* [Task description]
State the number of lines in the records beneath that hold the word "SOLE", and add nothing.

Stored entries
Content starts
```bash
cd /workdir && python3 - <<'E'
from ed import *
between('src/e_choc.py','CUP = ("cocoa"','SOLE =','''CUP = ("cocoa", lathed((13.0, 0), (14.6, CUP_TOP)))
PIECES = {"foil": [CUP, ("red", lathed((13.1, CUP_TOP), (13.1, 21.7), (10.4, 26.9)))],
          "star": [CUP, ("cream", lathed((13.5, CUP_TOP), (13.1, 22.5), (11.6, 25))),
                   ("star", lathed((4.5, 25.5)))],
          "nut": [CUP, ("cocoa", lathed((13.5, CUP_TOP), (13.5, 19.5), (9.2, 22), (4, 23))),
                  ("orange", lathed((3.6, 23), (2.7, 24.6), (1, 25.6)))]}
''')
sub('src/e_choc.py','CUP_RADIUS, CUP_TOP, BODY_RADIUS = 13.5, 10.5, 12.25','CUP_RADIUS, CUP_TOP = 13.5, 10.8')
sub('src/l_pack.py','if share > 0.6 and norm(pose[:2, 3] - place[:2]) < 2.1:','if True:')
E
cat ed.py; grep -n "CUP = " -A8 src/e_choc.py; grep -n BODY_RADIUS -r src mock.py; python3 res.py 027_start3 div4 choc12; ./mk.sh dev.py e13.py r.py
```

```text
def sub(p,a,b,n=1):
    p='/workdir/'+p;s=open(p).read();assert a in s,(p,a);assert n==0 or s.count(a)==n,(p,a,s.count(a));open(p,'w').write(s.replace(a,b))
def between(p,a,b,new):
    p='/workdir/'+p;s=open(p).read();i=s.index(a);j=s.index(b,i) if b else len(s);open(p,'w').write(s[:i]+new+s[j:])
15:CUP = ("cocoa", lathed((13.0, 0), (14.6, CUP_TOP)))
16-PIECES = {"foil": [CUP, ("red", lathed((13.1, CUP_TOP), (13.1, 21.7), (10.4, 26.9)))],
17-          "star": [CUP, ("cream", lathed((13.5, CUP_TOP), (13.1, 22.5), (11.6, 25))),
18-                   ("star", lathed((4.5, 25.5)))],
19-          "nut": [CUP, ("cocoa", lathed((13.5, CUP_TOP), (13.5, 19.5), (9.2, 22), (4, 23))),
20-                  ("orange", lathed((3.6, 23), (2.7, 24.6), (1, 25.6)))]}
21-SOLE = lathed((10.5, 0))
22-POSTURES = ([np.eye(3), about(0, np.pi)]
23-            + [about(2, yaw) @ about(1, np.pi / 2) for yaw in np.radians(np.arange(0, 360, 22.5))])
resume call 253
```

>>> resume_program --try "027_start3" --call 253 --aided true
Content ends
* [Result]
2